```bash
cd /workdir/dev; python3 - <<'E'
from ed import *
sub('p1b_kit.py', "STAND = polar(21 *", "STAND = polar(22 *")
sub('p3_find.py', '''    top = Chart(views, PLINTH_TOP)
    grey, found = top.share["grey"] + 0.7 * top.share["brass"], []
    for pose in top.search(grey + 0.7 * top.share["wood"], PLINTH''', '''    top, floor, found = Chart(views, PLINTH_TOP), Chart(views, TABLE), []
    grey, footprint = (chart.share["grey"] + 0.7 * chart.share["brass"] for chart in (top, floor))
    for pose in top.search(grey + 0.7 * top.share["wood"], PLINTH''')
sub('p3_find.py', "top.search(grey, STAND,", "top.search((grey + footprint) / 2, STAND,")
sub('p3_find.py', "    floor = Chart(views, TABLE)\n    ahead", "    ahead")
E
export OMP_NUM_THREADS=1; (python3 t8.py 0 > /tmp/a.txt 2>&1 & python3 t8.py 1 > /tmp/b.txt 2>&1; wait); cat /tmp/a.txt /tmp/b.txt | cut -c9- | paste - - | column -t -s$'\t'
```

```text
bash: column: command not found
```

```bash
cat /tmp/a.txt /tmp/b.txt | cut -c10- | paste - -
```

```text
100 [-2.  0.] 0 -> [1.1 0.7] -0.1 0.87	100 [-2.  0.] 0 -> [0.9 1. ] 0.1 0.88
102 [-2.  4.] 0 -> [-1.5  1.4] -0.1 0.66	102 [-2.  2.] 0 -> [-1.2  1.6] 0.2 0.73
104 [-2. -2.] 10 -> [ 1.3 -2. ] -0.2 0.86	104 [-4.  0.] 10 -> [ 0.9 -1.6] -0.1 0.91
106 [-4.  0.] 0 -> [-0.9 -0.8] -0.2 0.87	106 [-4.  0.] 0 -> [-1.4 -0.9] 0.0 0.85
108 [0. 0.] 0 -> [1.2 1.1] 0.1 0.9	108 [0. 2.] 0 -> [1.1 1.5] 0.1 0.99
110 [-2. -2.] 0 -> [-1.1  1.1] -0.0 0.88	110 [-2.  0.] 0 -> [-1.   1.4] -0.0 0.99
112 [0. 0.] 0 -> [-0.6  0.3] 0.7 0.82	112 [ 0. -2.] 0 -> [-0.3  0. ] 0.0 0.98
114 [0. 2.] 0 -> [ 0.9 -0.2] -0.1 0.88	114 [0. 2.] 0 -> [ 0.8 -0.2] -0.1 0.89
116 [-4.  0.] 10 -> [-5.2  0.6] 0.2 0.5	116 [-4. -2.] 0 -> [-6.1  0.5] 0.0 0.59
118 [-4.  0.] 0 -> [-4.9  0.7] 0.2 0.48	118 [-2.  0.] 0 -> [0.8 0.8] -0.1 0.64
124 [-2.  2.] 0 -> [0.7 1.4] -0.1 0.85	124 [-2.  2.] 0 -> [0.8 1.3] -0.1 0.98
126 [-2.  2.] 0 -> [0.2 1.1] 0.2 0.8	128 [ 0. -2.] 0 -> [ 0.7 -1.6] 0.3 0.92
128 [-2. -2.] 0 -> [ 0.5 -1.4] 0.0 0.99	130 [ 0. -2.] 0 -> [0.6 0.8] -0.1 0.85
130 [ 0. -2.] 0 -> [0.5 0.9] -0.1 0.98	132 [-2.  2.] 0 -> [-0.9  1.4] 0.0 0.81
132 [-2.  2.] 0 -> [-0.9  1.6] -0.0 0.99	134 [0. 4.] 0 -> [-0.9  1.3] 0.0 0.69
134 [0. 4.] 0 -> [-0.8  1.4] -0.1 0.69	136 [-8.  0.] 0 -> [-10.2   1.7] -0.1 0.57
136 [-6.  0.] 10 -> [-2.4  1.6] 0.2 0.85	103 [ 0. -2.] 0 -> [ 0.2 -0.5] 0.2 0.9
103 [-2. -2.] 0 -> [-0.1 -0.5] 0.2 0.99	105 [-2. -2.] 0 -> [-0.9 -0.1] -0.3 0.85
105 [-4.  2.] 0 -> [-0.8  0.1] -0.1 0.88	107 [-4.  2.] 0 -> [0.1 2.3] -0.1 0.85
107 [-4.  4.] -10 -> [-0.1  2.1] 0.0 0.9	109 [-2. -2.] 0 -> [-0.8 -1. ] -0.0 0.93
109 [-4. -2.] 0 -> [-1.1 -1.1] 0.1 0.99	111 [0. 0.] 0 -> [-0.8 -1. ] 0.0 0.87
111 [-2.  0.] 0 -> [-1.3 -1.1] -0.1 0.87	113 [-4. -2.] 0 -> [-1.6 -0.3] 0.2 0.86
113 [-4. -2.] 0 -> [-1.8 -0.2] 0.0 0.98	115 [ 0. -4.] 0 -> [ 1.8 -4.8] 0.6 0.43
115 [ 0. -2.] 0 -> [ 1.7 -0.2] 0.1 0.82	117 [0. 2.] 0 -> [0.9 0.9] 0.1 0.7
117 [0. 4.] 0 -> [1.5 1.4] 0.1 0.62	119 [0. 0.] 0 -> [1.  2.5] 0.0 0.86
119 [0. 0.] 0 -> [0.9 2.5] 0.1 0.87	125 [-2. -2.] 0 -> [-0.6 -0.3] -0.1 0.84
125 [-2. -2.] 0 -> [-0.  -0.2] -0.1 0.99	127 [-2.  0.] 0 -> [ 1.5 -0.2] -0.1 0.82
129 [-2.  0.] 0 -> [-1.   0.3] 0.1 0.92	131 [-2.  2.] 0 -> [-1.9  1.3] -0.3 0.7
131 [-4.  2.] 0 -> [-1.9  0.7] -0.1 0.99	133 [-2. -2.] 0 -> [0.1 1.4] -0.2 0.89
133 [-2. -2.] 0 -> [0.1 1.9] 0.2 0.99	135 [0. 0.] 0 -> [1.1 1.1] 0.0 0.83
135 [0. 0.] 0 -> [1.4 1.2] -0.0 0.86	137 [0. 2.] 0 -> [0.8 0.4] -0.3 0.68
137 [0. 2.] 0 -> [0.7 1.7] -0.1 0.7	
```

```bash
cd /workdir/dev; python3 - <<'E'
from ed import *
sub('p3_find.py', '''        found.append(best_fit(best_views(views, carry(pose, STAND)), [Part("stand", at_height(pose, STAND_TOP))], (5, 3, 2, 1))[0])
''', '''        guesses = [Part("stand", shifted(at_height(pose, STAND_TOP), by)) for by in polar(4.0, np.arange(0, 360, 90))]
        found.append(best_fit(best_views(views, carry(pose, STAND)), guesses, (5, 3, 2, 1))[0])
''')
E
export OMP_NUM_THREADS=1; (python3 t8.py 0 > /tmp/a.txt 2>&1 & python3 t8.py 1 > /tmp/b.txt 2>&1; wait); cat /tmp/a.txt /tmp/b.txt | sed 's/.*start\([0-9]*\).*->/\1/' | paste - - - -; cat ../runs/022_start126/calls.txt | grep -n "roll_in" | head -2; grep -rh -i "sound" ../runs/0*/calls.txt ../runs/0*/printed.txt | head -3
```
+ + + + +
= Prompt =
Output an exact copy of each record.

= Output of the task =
```bash
cd /workdir/dev; python3 - <<'E'
from ed import *
sub('p1b_kit.py', "STAND = polar(21 *", "STAND = polar(22 *")
sub('p3_find.py', '''    top = Chart(views, PLINTH_TOP)
    grey, found = top.share["grey"] + 0.7 * top.share["brass"], []
    for pose in top.search(grey + 0.7 * top.share["wood"], PLINTH''', '''    top, floor, found = Chart(views, PLINTH_TOP), Chart(views, TABLE), []
    grey, footprint = (chart.share["grey"] + 0.7 * chart.share["brass"] for chart in (top, floor))
    for pose in top.search(grey + 0.7 * top.share["wood"], PLINTH''')
sub('p3_find.py', "top.search(grey, STAND,", "top.search((grey + footprint) / 2, STAND,")
sub('p3_find.py', "    floor = Chart(views, TABLE)\n    ahead", "    ahead")
E
export OMP_NUM_THREADS=1; (python3 t8.py 0 > /tmp/a.txt 2>&1 & python3 t8.py 1 > /tmp/b.txt 2>&1; wait); cat /tmp/a.txt /tmp/b.txt | cut -c9- | paste - - | column -t -s$'\t'
```

```text
bash: column: command not found
```

```bash
cat /tmp/a.txt /tmp/b.txt | cut -c10- | paste - -
```

```text
100 [-2.  0.] 0 -> [1.1 0.7] -0.1 0.87	100 [-2.  0.] 0 -> [0.9 1. ] 0.1 0.88
102 [-2.  4.] 0 -> [-1.5  1.4] -0.1 0.66	102 [-2.  2.] 0 -> [-1.2  1.6] 0.2 0.73
104 [-2. -2.] 10 -> [ 1.3 -2. ] -0.2 0.86	104 [-4.  0.] 10 -> [ 0.9 -1.6] -0.1 0.91
106 [-4.  0.] 0 -> [-0.9 -0.8] -0.2 0.87	106 [-4.  0.] 0 -> [-1.4 -0.9] 0.0 0.85
108 [0. 0.] 0 -> [1.2 1.1] 0.1 0.9	108 [0. 2.] 0 -> [1.1 1.5] 0.1 0.99
110 [-2. -2.] 0 -> [-1.1  1.1] -0.0 0.88	110 [-2.  0.] 0 -> [-1.   1.4] -0.0 0.99
112 [0. 0.] 0 -> [-0.6  0.3] 0.7 0.82	112 [ 0. -2.] 0 -> [-0.3  0. ] 0.0 0.98
114 [0. 2.] 0 -> [ 0.9 -0.2] -0.1 0.88	114 [0. 2.] 0 -> [ 0.8 -0.2] -0.1 0.89
116 [-4.  0.] 10 -> [-5.2  0.6] 0.2 0.5	116 [-4. -2.] 0 -> [-6.1  0.5] 0.0 0.59
118 [-4.  0.] 0 -> [-4.9  0.7] 0.2 0.48	118 [-2.  0.] 0 -> [0.8 0.8] -0.1 0.64
124 [-2.  2.] 0 -> [0.7 1.4] -0.1 0.85	124 [-2.  2.] 0 -> [0.8 1.3] -0.1 0.98
126 [-2.  2.] 0 -> [0.2 1.1] 0.2 0.8	128 [ 0. -2.] 0 -> [ 0.7 -1.6] 0.3 0.92
128 [-2. -2.] 0 -> [ 0.5 -1.4] 0.0 0.99	130 [ 0. -2.] 0 -> [0.6 0.8] -0.1 0.85
130 [ 0. -2.] 0 -> [0.5 0.9] -0.1 0.98	132 [-2.  2.] 0 -> [-0.9  1.4] 0.0 0.81
132 [-2.  2.] 0 -> [-0.9  1.6] -0.0 0.99	134 [0. 4.] 0 -> [-0.9  1.3] 0.0 0.69
134 [0. 4.] 0 -> [-0.8  1.4] -0.1 0.69	136 [-8.  0.] 0 -> [-10.2   1.7] -0.1 0.57
136 [-6.  0.] 10 -> [-2.4  1.6] 0.2 0.85	103 [ 0. -2.] 0 -> [ 0.2 -0.5] 0.2 0.9
103 [-2. -2.] 0 -> [-0.1 -0.5] 0.2 0.99	105 [-2. -2.] 0 -> [-0.9 -0.1] -0.3 0.85
105 [-4.  2.] 0 -> [-0.8  0.1] -0.1 0.88	107 [-4.  2.] 0 -> [0.1 2.3] -0.1 0.85
107 [-4.  4.] -10 -> [-0.1  2.1] 0.0 0.9	109 [-2. -2.] 0 -> [-0.8 -1. ] -0.0 0.93
109 [-4. -2.] 0 -> [-1.1 -1.1] 0.1 0.99	111 [0. 0.] 0 -> [-0.8 -1. ] 0.0 0.87
111 [-2.  0.] 0 -> [-1.3 -1.1] -0.1 0.87	113 [-4. -2.] 0 -> [-1.6 -0.3] 0.2 0.86
113 [-4. -2.] 0 -> [-1.8 -0.2] 0.0 0.98	115 [ 0. -4.] 0 -> [ 1.8 -4.8] 0.6 0.43
115 [ 0. -2.] 0 -> [ 1.7 -0.2] 0.1 0.82	117 [0. 2.] 0 -> [0.9 0.9] 0.1 0.7
117 [0. 4.] 0 -> [1.5 1.4] 0.1 0.62	119 [0. 0.] 0 -> [1.  2.5] 0.0 0.86
119 [0. 0.] 0 -> [0.9 2.5] 0.1 0.87	125 [-2. -2.] 0 -> [-0.6 -0.3] -0.1 0.84
125 [-2. -2.] 0 -> [-0.  -0.2] -0.1 0.99	127 [-2.  0.] 0 -> [ 1.5 -0.2] -0.1 0.82
129 [-2.  0.] 0 -> [-1.   0.3] 0.1 0.92	131 [-2.  2.] 0 -> [-1.9  1.3] -0.3 0.7
131 [-4.  2.] 0 -> [-1.9  0.7] -0.1 0.99	133 [-2. -2.] 0 -> [0.1 1.4] -0.2 0.89
133 [-2. -2.] 0 -> [0.1 1.9] 0.2 0.99	135 [0. 0.] 0 -> [1.1 1.1] 0.0 0.83
135 [0. 0.] 0 -> [1.4 1.2] -0.0 0.86	137 [0. 2.] 0 -> [0.8 0.4] -0.3 0.68
137 [0. 2.] 0 -> [0.7 1.7] -0.1 0.7	
```

```bash
cd /workdir/dev; python3 - <<'E'
from ed import *
sub('p3_find.py', '''        found.append(best_fit(best_views(views, carry(pose, STAND)), [Part("stand", at_height(pose, STAND_TOP))], (5, 3, 2, 1))[0])
''', '''        guesses = [Part("stand", shifted(at_height(pose, STAND_TOP), by)) for by in polar(4.0, np.arange(0, 360, 90))]
        found.append(best_fit(best_views(views, carry(pose, STAND)), guesses, (5, 3, 2, 1))[0])
''')
E
export OMP_NUM_THREADS=1; (python3 t8.py 0 > /tmp/a.txt 2>&1 & python3 t8.py 1 > /tmp/b.txt 2>&1; wait); cat /tmp/a.txt /tmp/b.txt | sed 's/.*start\([0-9]*\).*->/\1/' | paste - - - -; cat ../runs/022_start126/calls.txt | grep -n "roll_in" | head -2; grep -rh -i "sound" ../runs/0*/calls.txt ../runs/0*/printed.txt | head -3
```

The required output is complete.